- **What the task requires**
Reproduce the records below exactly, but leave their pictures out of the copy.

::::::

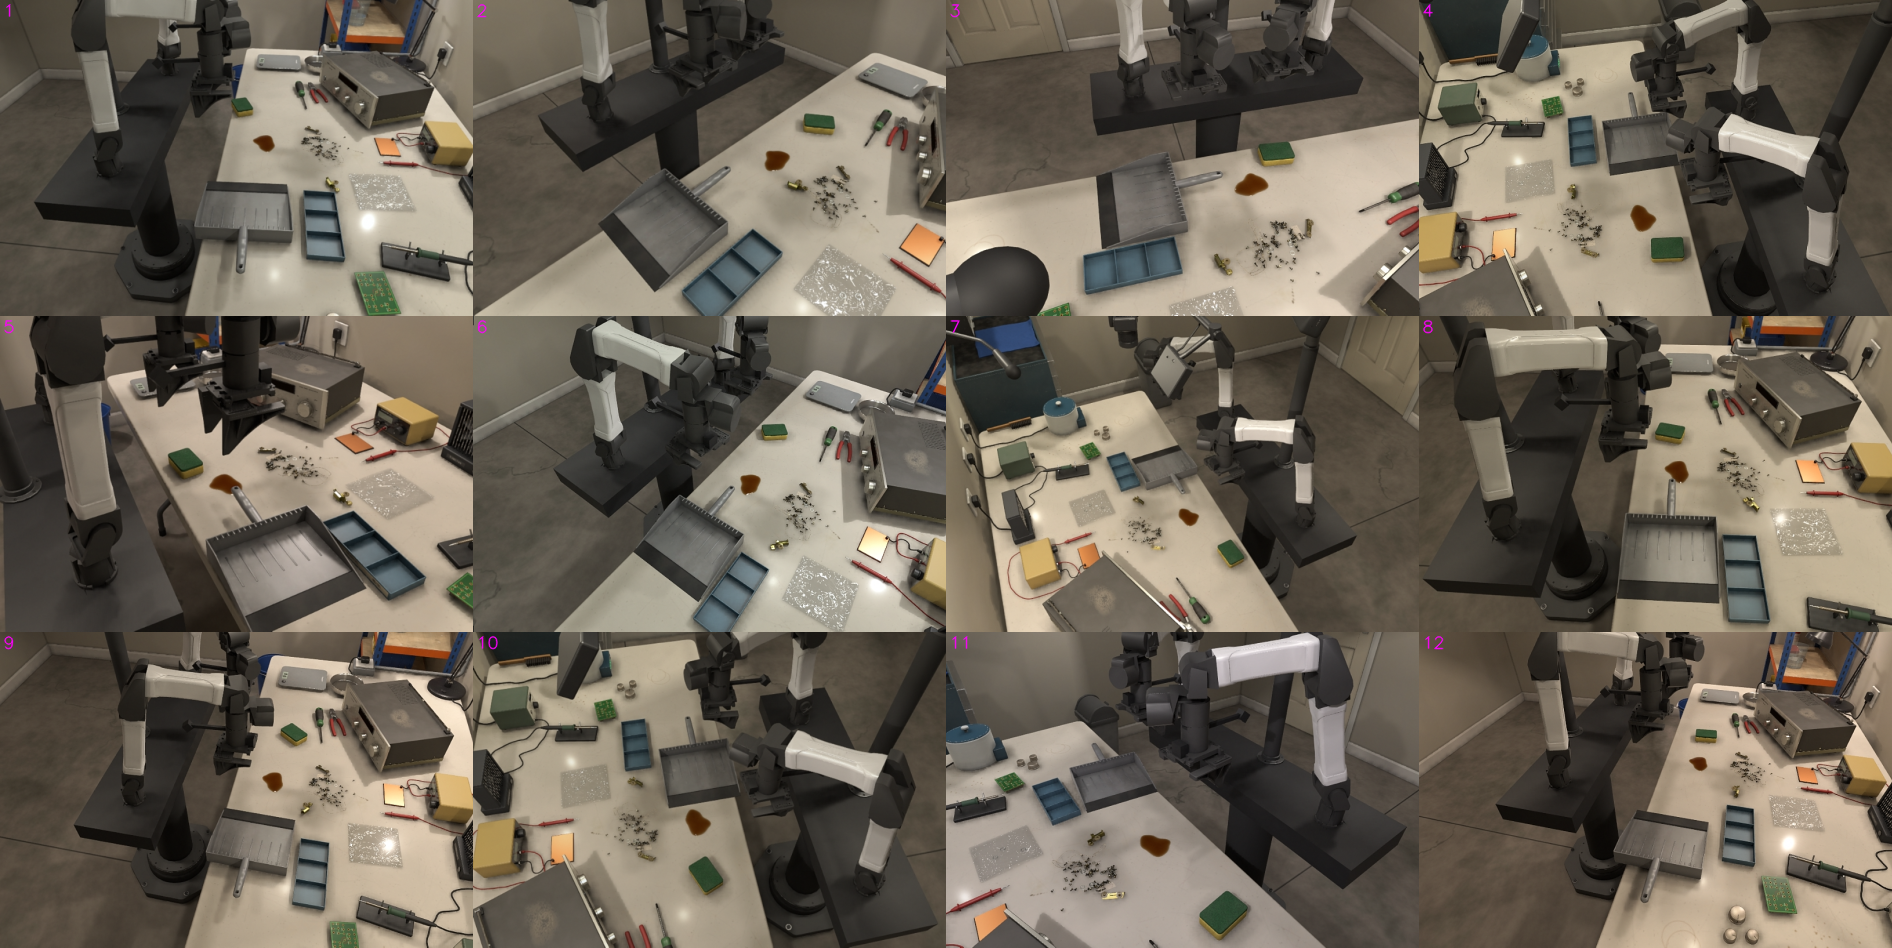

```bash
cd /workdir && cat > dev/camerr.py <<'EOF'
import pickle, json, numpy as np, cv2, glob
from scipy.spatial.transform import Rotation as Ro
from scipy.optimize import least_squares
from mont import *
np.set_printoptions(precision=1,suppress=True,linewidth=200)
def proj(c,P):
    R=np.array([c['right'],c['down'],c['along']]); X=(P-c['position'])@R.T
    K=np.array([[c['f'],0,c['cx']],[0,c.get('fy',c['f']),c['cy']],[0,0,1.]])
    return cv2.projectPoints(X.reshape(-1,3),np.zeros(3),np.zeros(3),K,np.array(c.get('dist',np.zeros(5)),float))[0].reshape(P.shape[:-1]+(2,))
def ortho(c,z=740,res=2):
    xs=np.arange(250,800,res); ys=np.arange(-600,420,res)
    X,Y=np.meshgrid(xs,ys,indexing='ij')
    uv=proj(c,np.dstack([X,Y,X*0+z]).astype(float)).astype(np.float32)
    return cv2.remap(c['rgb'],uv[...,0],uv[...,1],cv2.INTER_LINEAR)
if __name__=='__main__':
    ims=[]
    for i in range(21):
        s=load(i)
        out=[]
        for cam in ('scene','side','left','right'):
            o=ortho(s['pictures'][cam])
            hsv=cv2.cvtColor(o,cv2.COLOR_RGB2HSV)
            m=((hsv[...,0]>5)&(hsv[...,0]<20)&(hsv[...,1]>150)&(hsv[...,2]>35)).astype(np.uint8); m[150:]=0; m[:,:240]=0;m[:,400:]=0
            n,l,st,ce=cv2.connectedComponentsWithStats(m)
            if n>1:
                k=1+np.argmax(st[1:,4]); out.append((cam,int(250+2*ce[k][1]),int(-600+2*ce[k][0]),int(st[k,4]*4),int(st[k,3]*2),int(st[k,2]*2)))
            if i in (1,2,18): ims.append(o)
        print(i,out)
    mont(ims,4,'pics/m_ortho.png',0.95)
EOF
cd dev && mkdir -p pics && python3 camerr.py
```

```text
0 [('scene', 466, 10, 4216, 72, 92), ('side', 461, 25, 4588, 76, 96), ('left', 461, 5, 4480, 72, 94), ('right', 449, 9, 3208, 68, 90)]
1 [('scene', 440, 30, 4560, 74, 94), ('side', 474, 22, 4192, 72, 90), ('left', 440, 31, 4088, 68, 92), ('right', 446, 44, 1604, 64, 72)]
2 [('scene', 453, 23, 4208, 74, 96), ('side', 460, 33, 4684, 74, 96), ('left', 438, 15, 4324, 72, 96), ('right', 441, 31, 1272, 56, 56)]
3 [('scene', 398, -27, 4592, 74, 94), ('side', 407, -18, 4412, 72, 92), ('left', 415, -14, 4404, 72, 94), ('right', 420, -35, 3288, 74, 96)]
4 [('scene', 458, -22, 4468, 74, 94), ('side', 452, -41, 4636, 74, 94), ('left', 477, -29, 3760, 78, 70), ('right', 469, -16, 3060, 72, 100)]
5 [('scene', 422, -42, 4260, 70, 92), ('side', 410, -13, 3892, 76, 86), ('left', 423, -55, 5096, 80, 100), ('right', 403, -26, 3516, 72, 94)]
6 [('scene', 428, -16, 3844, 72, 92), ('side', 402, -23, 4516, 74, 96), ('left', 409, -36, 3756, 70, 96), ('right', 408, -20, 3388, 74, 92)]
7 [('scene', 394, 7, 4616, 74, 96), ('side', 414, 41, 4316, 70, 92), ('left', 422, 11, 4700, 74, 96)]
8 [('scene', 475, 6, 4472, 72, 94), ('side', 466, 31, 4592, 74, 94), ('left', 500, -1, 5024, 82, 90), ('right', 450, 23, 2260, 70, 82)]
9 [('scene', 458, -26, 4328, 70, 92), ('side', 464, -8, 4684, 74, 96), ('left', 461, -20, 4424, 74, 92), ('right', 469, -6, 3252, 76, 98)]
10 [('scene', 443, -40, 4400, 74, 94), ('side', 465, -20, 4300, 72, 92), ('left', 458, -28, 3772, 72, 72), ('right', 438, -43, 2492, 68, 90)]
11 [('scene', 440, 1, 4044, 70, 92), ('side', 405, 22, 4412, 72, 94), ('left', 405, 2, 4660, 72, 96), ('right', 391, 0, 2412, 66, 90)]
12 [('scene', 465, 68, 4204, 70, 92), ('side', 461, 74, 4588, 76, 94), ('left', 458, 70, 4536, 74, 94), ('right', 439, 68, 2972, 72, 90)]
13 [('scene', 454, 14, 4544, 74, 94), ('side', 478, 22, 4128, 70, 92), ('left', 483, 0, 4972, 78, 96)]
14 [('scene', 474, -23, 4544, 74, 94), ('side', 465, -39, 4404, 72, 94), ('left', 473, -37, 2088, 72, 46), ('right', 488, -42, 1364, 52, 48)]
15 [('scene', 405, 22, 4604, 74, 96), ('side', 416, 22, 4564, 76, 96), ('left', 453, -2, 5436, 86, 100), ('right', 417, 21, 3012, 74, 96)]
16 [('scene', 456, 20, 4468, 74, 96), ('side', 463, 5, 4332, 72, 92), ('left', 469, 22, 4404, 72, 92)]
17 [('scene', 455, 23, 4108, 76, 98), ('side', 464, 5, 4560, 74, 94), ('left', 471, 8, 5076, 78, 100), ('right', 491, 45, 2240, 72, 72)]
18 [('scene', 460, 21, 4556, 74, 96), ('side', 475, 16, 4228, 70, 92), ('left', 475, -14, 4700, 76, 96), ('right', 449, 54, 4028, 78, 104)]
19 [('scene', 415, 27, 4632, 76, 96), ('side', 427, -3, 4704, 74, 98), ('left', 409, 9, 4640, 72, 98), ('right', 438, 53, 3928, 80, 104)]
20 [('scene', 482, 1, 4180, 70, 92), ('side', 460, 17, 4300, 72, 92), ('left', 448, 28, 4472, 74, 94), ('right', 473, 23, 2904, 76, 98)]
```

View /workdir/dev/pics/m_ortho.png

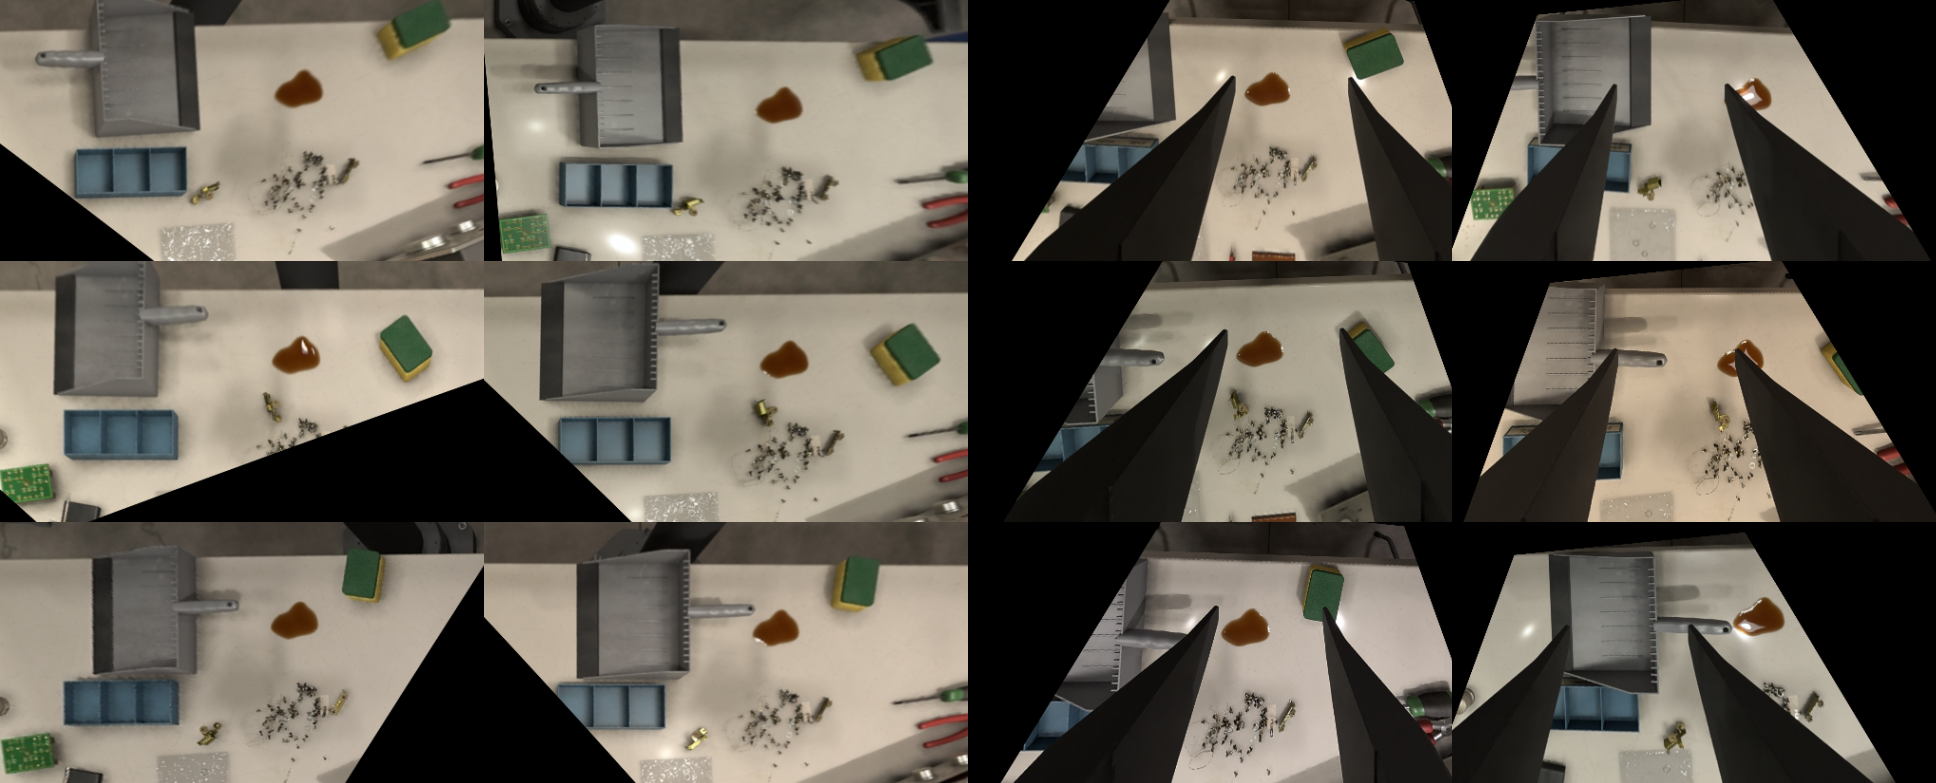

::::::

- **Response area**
```bash
cd /workdir && cat > dev/camerr.py <<'EOF'
import pickle, json, numpy as np, cv2, glob
from scipy.spatial.transform import Rotation as Ro
from scipy.optimize import least_squares
from mont import *
np.set_printoptions(precision=1,suppress=True,linewidth=200)
def proj(c,P):
    R=np.array([c['right'],c['down'],c['along']]); X=(P-c['position'])@R.T
    K=np.array([[c['f'],0,c['cx']],[0,c.get('fy',c['f']),c['cy']],[0,0,1.]])
    return cv2.projectPoints(X.reshape(-1,3),np.zeros(3),np.zeros(3),K,np.array(c.get('dist',np.zeros(5)),float))[0].reshape(P.shape[:-1]+(2,))
def ortho(c,z=740,res=2):
    xs=np.arange(250,800,res); ys=np.arange(-600,420,res)
    X,Y=np.meshgrid(xs,ys,indexing='ij')
    uv=proj(c,np.dstack([X,Y,X*0+z]).astype(float)).astype(np.float32)
    return cv2.remap(c['rgb'],uv[...,0],uv[...,1],cv2.INTER_LINEAR)
if __name__=='__main__':
    ims=[]
    for i in range(21):
        s=load(i)
        out=[]
        for cam in ('scene','side','left','right'):
            o=ortho(s['pictures'][cam])
            hsv=cv2.cvtColor(o,cv2.COLOR_RGB2HSV)
            m=((hsv[...,0]>5)&(hsv[...,0]<20)&(hsv[...,1]>150)&(hsv[...,2]>35)).astype(np.uint8); m[150:]=0; m[:,:240]=0;m[:,400:]=0
            n,l,st,ce=cv2.connectedComponentsWithStats(m)
            if n>1:
                k=1+np.argmax(st[1:,4]); out.append((cam,int(250+2*ce[k][1]),int(-600+2*ce[k][0]),int(st[k,4]*4),int(st[k,3]*2),int(st[k,2]*2)))
            if i in (1,2,18): ims.append(o)
        print(i,out)
    mont(ims,4,'pics/m_ortho.png',0.95)
EOF
cd dev && mkdir -p pics && python3 camerr.py
```

```text
0 [('scene', 466, 10, 4216, 72, 92), ('side', 461, 25, 4588, 76, 96), ('left', 461, 5, 4480, 72, 94), ('right', 449, 9, 3208, 68, 90)]
1 [('scene', 440, 30, 4560, 74, 94), ('side', 474, 22, 4192, 72, 90), ('left', 440, 31, 4088, 68, 92), ('right', 446, 44, 1604, 64, 72)]
2 [('scene', 453, 23, 4208, 74, 96), ('side', 460, 33, 4684, 74, 96), ('left', 438, 15, 4324, 72, 96), ('right', 441, 31, 1272, 56, 56)]
3 [('scene', 398, -27, 4592, 74, 94), ('side', 407, -18, 4412, 72, 92), ('left', 415, -14, 4404, 72, 94), ('right', 420, -35, 3288, 74, 96)]
4 [('scene', 458, -22, 4468, 74, 94), ('side', 452, -41, 4636, 74, 94), ('left', 477, -29, 3760, 78, 70), ('right', 469, -16, 3060, 72, 100)]
5 [('scene', 422, -42, 4260, 70, 92), ('side', 410, -13, 3892, 76, 86), ('left', 423, -55, 5096, 80, 100), ('right', 403, -26, 3516, 72, 94)]
6 [('scene', 428, -16, 3844, 72, 92), ('side', 402, -23, 4516, 74, 96), ('left', 409, -36, 3756, 70, 96), ('right', 408, -20, 3388, 74, 92)]
7 [('scene', 394, 7, 4616, 74, 96), ('side', 414, 41, 4316, 70, 92), ('left', 422, 11, 4700, 74, 96)]
8 [('scene', 475, 6, 4472, 72, 94), ('side', 466, 31, 4592, 74, 94), ('left', 500, -1, 5024, 82, 90), ('right', 450, 23, 2260, 70, 82)]
9 [('scene', 458, -26, 4328, 70, 92), ('side', 464, -8, 4684, 74, 96), ('left', 461, -20, 4424, 74, 92), ('right', 469, -6, 3252, 76, 98)]
10 [('scene', 443, -40, 4400, 74, 94), ('side', 465, -20, 4300, 72, 92), ('left', 458, -28, 3772, 72, 72), ('right', 438, -43, 2492, 68, 90)]
11 [('scene', 440, 1, 4044, 70, 92), ('side', 405, 22, 4412, 72, 94), ('left', 405, 2, 4660, 72, 96), ('right', 391, 0, 2412, 66, 90)]
12 [('scene', 465, 68, 4204, 70, 92), ('side', 461, 74, 4588, 76, 94), ('left', 458, 70, 4536, 74, 94), ('right', 439, 68, 2972, 72, 90)]
13 [('scene', 454, 14, 4544, 74, 94), ('side', 478, 22, 4128, 70, 92), ('left', 483, 0, 4972, 78, 96)]
14 [('scene', 474, -23, 4544, 74, 94), ('side', 465, -39, 4404, 72, 94), ('left', 473, -37, 2088, 72, 46), ('right', 488, -42, 1364, 52, 48)]
15 [('scene', 405, 22, 4604, 74, 96), ('side', 416, 22, 4564, 76, 96), ('left', 453, -2, 5436, 86, 100), ('right', 417, 21, 3012, 74, 96)]
16 [('scene', 456, 20, 4468, 74, 96), ('side', 463, 5, 4332, 72, 92), ('left', 469, 22, 4404, 72, 92)]
17 [('scene', 455, 23, 4108, 76, 98), ('side', 464, 5, 4560, 74, 94), ('left', 471, 8, 5076, 78, 100), ('right', 491, 45, 2240, 72, 72)]
18 [('scene', 460, 21, 4556, 74, 96), ('side', 475, 16, 4228, 70, 92), ('left', 475, -14, 4700, 76, 96), ('right', 449, 54, 4028, 78, 104)]
19 [('scene', 415, 27, 4632, 76, 96), ('side', 427, -3, 4704, 74, 98), ('left', 409, 9, 4640, 72, 98), ('right', 438, 53, 3928, 80, 104)]
20 [('scene', 482, 1, 4180, 70, 92), ('side', 460, 17, 4300, 72, 92), ('left', 448, 28, 4472, 74, 94), ('right', 473, 23, 2904, 76, 98)]
```

View /workdir/dev/pics/m_ortho.png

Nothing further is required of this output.